Iranun and Balangingi: Globalization, maritime raiding and the birth of ethnicity
Warren, J.F. (2001) Iranun and Balangingi: Globalization, maritime raiding and the birth of ethnicity. Borneo Research Bulletin, 32 . pp. 126-145.
The aim of this paper is to explore ethnic, cultural, and material changes in the transformative history of oceans and seas, commodities and populations, mariners and ships, and raiders and refugees in Southeast Asia, with particular reference to the Sulu-Mindanao region, or the "Sulu Zone" (Warren 1998a: 9-13; 198]: xix-xxvi). The oceans and seas of Asia, East by South, from Canton to Makassar, and from Singapore to the Bird's Head Coast of New Guinea, crossed by Iranun and Balangingi raiding and slaving ships, Southeast Asian merchant vessels and colonial warships, have been the sites of extraordinary conflicts and changes often associated with the formation of ethnic groups and boundaries, political struggles and national histories.

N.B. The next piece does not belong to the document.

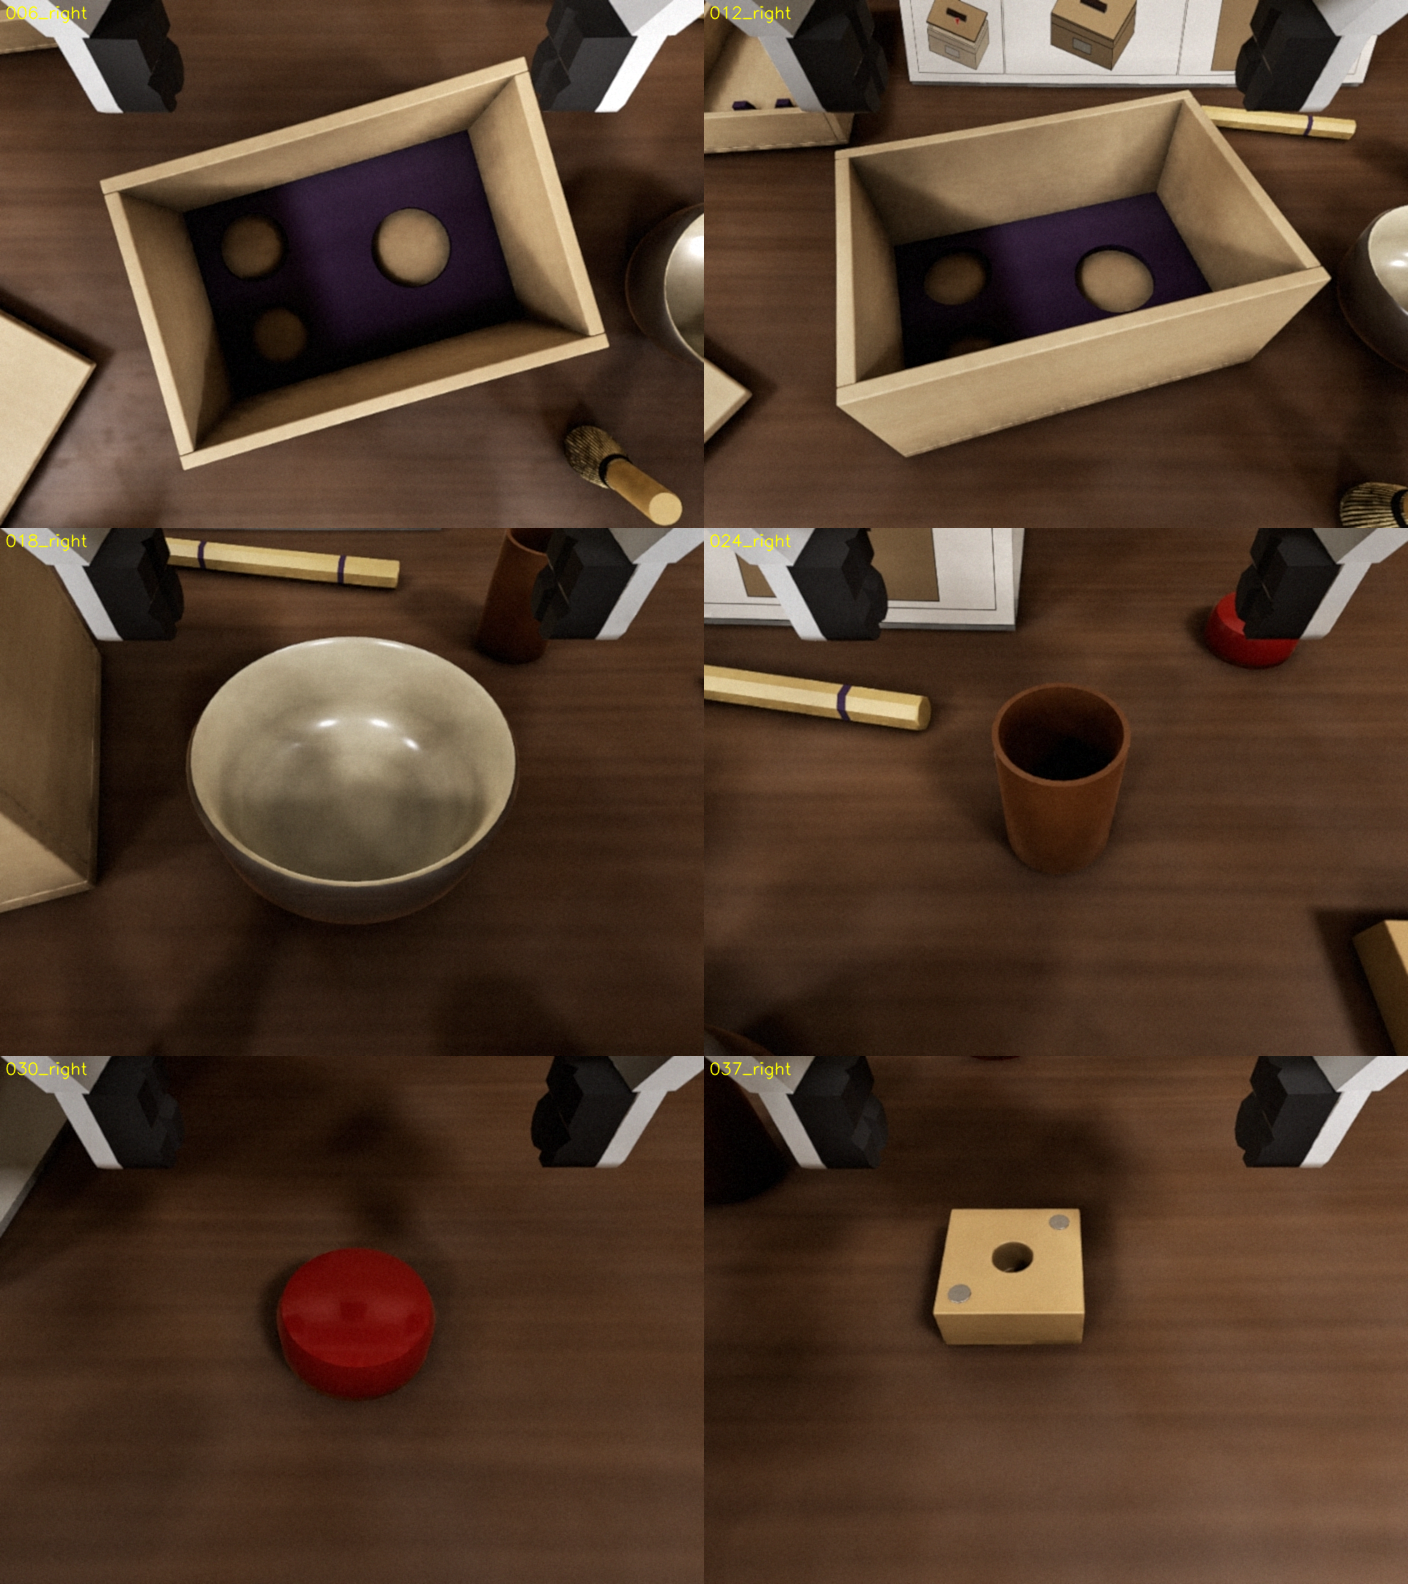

Examining the profound changes that were taking place in the Sulu-Mindanao region and elsewhere, this paper creates an ethnohistorical framework for understanding the emerging inter-connected patterns of global commerce, long-distance maritime raiding and the formation and main tenance of ethnic identity. I begin by tracing the evolution of Iranun maritime raiding from its late eighteenth century origins to support the English supplies of tea from China, into the nineteenth century's systematic, regional-based slaving and marauding activity (Warren 1981: 149-214). I then draw out the implications of that evolution for colonial systems of domination, development, and discourse in the context of trans-oceanic trade, cross-cultural commerce, and empire building.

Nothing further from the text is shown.